"Plötzlich gab es dann doch Geld für die Kunst", stellt Bernhardt fest. Auch das Künstlerhaus profitierte davon und beteiligte sich unter anderem mit einem ersten Überblick zum "Video im Abendland". Die Galeristen Hans-Jürgen Müller, Ursula Schurr und Max Hetzler veranstalteten die größte private Galerieausstellung, die es bis dahin gab. Sie nannten sie "Europa '79" und wollten bereits die Kunst des nächsten Jahrzehnts vorwegnehmen. Dabei kam es allerdings zu einem Skandal: In einer Performance im Tagblattturm hatte der nackte Wiener Künstler Wolfgang Flatz das Publikum aufgefordert, ihn mit Wurfpfeilen zu bewerfen. "Sie werden nie mehr Förderung von uns erhalten", drohte der Kulturamtsleiter Fritz Richert und OB Manfred Rommel schimpfte: "Jetzt muss genug sein."

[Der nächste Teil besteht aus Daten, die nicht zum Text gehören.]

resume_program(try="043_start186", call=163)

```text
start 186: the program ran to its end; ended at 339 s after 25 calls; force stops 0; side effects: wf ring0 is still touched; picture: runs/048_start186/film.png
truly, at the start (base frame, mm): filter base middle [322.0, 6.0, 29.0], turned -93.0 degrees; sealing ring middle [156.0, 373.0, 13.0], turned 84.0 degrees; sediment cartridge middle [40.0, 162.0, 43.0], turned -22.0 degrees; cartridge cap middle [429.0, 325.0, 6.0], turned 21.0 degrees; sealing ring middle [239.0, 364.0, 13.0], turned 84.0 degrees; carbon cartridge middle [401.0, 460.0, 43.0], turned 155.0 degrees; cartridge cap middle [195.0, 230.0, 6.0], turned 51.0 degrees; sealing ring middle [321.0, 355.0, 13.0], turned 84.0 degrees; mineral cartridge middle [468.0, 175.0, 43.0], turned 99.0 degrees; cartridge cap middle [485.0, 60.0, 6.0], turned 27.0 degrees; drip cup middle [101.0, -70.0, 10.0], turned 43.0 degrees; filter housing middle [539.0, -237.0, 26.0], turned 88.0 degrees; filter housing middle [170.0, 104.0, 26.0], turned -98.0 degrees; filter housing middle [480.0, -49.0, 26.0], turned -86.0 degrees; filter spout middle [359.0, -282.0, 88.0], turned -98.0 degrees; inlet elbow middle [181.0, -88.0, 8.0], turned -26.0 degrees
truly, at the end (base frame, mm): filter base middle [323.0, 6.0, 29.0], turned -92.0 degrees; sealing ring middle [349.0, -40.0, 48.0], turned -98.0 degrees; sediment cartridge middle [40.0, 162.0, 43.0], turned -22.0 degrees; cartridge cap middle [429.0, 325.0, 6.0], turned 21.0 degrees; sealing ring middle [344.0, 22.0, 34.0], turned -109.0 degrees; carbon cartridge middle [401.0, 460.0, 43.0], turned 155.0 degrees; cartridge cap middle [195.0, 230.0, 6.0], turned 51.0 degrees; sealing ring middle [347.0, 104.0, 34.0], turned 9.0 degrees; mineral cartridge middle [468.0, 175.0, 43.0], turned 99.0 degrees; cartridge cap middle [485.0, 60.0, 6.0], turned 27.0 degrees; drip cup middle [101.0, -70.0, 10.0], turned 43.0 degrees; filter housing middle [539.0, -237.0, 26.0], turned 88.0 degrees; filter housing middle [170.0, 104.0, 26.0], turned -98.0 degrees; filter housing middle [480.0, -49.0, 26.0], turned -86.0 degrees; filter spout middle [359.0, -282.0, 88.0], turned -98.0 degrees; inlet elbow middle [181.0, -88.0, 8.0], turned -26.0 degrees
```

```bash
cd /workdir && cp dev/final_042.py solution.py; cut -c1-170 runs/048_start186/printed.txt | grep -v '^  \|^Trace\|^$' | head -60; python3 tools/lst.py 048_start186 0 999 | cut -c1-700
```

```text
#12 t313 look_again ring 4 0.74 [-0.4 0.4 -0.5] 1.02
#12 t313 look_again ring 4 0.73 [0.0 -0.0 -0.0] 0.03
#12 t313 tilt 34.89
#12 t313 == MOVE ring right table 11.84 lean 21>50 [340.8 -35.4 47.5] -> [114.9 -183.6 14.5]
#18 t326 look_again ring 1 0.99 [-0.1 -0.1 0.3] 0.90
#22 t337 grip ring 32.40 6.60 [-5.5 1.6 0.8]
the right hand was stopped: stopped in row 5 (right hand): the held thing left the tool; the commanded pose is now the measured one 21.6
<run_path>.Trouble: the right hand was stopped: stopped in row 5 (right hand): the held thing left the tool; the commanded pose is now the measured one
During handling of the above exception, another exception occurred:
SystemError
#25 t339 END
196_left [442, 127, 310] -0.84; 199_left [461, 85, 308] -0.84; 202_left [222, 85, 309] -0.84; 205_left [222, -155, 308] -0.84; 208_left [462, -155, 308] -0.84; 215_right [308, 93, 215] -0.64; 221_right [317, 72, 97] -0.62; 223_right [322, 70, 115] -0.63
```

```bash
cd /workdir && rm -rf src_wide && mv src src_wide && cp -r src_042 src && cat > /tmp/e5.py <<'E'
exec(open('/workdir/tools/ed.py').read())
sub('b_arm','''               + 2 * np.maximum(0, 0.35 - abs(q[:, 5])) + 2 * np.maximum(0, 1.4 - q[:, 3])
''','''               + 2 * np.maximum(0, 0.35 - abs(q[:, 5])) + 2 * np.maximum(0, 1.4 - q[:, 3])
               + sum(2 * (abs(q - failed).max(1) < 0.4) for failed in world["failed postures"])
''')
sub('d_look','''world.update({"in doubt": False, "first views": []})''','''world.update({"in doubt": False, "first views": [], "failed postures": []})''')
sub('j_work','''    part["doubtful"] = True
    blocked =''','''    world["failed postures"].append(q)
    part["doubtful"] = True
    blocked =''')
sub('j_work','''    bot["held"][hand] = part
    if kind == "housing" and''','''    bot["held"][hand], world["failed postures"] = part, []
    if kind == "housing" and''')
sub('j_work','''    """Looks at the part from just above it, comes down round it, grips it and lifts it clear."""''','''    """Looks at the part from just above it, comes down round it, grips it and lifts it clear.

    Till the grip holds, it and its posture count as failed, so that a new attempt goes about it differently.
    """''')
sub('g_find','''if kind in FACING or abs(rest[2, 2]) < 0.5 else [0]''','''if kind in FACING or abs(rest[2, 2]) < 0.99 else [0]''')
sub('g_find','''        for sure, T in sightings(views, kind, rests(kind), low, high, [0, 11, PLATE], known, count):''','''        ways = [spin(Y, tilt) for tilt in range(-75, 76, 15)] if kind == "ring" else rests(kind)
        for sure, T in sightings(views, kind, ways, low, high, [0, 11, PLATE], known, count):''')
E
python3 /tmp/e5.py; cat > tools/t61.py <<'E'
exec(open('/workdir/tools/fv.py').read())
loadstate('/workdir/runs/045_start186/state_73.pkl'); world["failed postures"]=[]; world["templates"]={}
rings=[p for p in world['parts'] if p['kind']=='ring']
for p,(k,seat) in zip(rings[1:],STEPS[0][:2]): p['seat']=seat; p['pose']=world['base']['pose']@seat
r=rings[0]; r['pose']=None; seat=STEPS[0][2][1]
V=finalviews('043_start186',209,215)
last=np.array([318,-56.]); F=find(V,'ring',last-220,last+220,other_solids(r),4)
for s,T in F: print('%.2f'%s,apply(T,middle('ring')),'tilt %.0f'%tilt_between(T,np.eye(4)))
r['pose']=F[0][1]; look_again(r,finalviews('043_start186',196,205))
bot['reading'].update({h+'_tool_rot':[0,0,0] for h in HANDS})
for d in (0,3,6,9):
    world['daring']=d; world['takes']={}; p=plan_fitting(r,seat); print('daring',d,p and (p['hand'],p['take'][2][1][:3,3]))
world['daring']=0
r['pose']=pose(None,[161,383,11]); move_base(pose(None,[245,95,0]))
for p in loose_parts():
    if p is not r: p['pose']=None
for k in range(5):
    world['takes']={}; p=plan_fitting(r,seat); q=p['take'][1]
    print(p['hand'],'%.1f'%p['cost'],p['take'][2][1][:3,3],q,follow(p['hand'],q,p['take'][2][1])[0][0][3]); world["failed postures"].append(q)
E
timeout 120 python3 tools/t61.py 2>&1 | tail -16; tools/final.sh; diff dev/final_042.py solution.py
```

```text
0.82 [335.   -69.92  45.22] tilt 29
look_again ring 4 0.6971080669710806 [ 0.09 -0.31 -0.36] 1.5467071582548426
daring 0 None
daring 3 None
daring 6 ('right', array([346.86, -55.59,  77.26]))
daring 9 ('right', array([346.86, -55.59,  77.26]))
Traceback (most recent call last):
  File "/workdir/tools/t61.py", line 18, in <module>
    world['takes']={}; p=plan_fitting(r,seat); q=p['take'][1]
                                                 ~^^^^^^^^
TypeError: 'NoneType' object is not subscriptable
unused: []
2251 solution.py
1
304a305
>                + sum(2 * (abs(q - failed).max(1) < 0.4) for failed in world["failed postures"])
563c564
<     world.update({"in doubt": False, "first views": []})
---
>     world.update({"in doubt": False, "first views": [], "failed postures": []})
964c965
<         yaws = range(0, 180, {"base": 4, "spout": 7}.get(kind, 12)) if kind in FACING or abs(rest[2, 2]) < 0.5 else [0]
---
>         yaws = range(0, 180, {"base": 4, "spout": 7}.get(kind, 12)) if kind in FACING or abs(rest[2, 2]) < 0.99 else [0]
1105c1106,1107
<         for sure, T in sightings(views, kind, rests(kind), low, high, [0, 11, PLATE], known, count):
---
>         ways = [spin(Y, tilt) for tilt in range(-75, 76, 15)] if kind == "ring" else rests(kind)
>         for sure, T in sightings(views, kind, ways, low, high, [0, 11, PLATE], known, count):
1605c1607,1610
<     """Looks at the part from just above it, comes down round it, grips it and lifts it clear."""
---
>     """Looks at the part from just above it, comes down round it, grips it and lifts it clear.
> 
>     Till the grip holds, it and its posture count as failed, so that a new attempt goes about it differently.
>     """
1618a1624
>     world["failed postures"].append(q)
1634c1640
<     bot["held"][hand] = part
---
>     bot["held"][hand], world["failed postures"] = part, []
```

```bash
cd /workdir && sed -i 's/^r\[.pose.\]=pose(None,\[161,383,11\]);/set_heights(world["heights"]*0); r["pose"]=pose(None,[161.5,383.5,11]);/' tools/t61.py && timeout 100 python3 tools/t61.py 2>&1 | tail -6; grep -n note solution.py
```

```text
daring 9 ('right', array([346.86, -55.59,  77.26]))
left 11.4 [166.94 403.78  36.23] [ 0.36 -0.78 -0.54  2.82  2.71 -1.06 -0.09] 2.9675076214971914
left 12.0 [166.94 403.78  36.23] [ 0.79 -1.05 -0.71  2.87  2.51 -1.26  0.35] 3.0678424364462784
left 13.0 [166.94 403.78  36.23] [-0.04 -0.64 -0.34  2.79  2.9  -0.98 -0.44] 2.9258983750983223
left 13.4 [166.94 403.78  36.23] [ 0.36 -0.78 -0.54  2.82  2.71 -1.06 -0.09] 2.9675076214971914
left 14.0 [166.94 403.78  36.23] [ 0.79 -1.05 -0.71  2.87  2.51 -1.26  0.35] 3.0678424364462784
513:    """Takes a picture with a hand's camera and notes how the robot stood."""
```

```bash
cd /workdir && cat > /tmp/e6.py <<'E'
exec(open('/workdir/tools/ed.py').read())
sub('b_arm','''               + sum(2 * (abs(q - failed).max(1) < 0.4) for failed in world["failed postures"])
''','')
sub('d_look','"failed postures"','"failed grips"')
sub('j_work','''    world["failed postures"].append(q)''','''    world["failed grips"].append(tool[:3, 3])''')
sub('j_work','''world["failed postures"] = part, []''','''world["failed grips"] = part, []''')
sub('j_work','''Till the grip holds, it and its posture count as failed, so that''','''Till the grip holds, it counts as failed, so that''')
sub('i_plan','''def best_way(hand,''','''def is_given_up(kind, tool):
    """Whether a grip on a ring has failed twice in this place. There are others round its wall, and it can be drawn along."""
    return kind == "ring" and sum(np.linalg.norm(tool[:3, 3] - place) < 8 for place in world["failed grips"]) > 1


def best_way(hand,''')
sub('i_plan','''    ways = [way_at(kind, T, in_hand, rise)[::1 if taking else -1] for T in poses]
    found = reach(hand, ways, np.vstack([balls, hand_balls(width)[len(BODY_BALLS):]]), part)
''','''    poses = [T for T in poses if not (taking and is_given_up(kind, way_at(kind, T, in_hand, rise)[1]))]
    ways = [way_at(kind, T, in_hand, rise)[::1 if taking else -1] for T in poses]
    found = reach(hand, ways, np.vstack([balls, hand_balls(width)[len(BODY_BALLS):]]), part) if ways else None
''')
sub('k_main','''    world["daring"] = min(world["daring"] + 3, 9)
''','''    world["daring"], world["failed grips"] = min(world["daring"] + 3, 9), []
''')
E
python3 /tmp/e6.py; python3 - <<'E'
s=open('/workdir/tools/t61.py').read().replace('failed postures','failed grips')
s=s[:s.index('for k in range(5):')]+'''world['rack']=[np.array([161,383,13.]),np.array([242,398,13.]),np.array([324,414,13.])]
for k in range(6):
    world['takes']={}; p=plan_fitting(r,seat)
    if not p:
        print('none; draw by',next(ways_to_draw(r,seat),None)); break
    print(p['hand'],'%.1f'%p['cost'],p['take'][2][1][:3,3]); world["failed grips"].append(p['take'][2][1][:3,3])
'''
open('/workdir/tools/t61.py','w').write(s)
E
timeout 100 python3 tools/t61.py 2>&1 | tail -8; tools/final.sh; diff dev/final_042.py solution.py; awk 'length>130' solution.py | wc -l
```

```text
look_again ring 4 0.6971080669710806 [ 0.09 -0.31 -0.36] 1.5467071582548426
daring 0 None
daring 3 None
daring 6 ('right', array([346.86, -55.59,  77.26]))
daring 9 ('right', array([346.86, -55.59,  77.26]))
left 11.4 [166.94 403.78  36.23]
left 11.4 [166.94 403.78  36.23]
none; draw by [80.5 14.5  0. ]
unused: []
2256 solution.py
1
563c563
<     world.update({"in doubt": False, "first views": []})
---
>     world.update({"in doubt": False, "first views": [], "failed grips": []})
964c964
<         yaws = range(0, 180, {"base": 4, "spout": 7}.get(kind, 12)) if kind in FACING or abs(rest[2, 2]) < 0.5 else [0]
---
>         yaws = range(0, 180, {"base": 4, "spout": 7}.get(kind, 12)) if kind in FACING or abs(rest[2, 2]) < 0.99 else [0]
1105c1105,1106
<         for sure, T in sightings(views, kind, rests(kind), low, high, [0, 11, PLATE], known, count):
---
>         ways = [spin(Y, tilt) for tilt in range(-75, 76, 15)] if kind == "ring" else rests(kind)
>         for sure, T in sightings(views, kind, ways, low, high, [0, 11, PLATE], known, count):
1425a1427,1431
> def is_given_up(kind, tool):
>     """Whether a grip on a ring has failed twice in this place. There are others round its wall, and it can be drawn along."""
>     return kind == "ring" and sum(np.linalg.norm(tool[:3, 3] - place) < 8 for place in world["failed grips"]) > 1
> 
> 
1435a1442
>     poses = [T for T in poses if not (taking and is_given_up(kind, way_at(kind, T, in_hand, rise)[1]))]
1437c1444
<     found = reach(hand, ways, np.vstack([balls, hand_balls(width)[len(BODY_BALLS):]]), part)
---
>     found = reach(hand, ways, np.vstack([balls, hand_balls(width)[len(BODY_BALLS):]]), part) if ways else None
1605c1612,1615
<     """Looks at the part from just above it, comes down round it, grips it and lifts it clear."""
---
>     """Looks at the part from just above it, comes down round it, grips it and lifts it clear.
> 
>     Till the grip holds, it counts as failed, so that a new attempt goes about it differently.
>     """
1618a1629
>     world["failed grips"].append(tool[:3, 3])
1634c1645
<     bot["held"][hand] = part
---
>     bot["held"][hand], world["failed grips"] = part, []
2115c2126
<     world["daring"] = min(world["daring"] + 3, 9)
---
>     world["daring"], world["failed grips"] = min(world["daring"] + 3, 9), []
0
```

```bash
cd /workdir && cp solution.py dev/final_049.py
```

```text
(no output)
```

Die Künstlerhaus-Macher hatten aber noch lange nicht genug. Sie veranstalteten ein Symposium, "Künstlerhäuser wozu?" und die einleitend beschriebene Podiumsdiskussion mit Rommel und Beuys. Es war eine turbulente Zeit. Gestört von den Hausbesetzern und der unangemeldeten Performance, redeten die Diskutanten weniger miteinander als aneinander vorbei. "Die Kunstmetropole ist das, was wir suchen", befand dennoch der Moderator Michael Klett. Später engagierte er sich beim Aufbau des Literaturhauses.
Auch heute behält Bernhard Veränderungen seiner Stadt im Auge
Vor allem gab es von Anfang an ein dichtes und vielfältiges Programm. Neue Kunstrichtungen wie Mail Art, Videokunst und Performance hatten im Künstlerhaus Premiere. Es gab aber auch Neue Musik, Punk, elektronische Musik und Minimal Music, Film und Fotografie, Vorträge zur Ökologie, Architektur und einen regen Austausch mit anderen Orten und Ländern, auch in Osteuropa.
Mit einer eigenen Edition Künstlerhaus begann gleich 1979 das Literaturprogramm. Beteiligt waren Autoren wie Manfred Esser, Wolfgang Kiwus oder Friederike Roth, die drei Jahre später den Literaturpreis der Stadt Stuttgart erhielt. Das Scherbentheater von Roland Baisch hat im Künstlerhaus angefangen, so benannt, weil die Schauspieler in der Glaswerkstatt probten. Der Begriff "künstlerische Forschung", heute aus dem Kunstdiskurs nicht mehr wegzudenken, wurde am Künstlerhaus Stuttgart geprägt.
Ulrich Bernhardt war die ersten acht Jahre Direktor des Hauses. Dann allerdings wurde die Stelle des künstlerischen Leiters 1984 von der Funktion des Geschäftsführers getrennt. Das Künstlerhaus wurde zum Sprungbrett für Kuratorenkarrieren. Dabei verlagerte sich jedoch der Schwerpunkt. Neue Tendenzen wurden weiterhin vorgestellt, aber immer weniger im Haus selbst entwickelt. Zuletzt hat Fareed Armaly um die Jahrtausendwende versucht, den experimentellen Geist der Anfangszeit neu zu beleben. Heute hat sich die Zahl der Kunst-Orte vervielfacht. Die Anregungen, die vom Künstlerhaus ausgingen, haben dazu beigetragen.